In those years where I have had a student teacher, as the student teacher progressed, I was supposed to leave him/her alone so they could garner valuable experience (sink or swim) and I would need a place to be other than my classroom while the student teacher taught.

It’s hard to find a quiet place in a school that is bursting at the seams with energetic young children. The staff room is too noisy and there are no other spots to work or to think in peace.

One place that can generally be trusted to be fairly quiet and offer respite from the mayhem beyond, is the caretaker’s room. Ironically the least clean room in the school, it is more like a garage than an office. The caretaker is seldom there, and suggested I use it when I need it. It is set up as sort of a man-cave.
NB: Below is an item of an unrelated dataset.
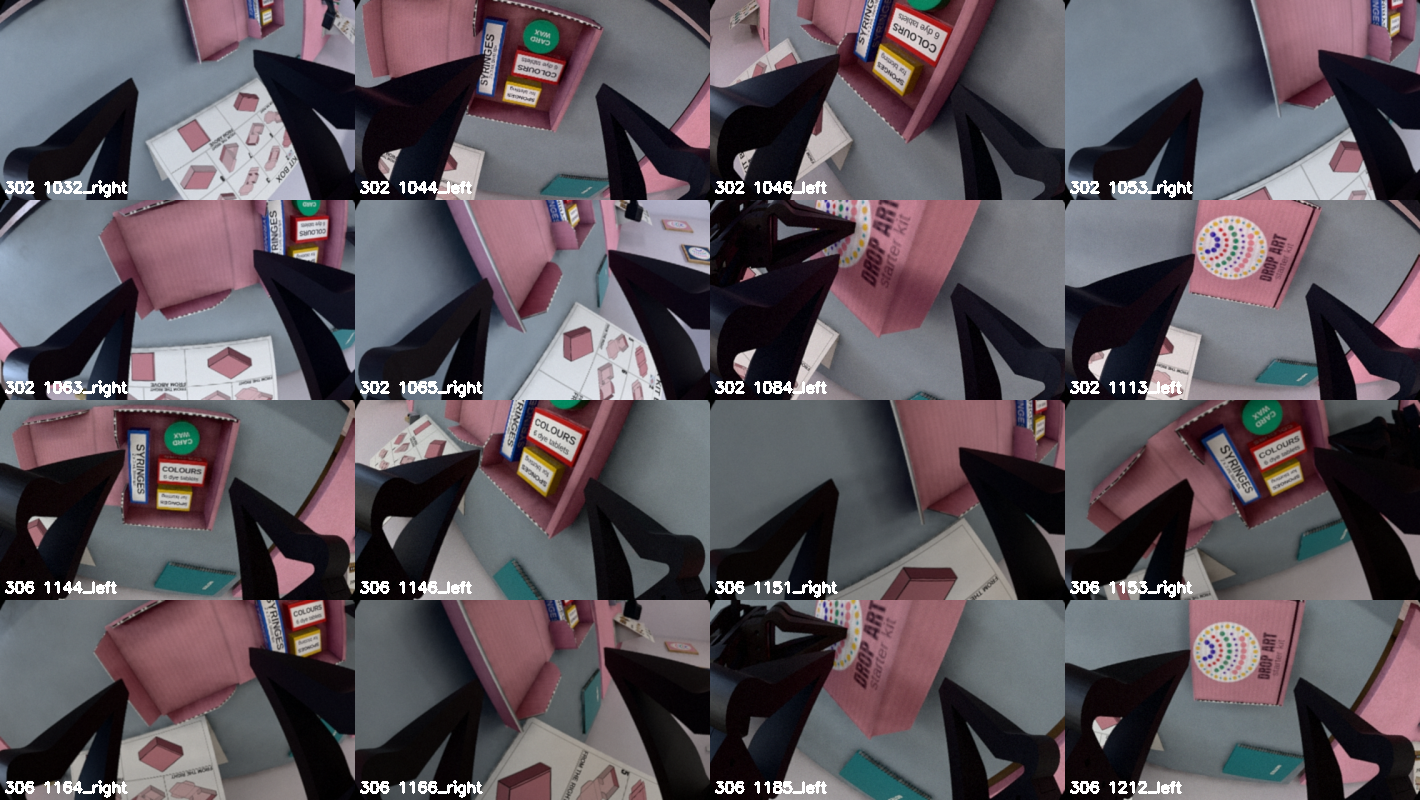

One day, suffering a migraine, but blessed with an hour of “nothing to do” I sat  in a rickety old armchair among the paper towels and supplies and set about breathing exercises and set to meditate. The room has blinding fluorescent lighting or cozy soft lighting from 30 watt bulb in a standing lamp in the corner. Naturally I chose the subdued lighting.

I was sitting absolutely still with my eyes closed when I heard someone else enter the room and start a phone conversation. I continued meditating with my eyes shut until I realized that my colleague had not seen me and was engrossed in a conversation of a highly personal and sensitive nature that I was sure she wanted to be private . I was faced with a dilemma. If I were to move or make noise, that might scare or shock her and might have been an uncomfortable and unnecessary scene. It was too far beyond the point where I could have cleared my throat and left gracefully. I decided to just stay still and eventually the phone call ended and my colleague left the room.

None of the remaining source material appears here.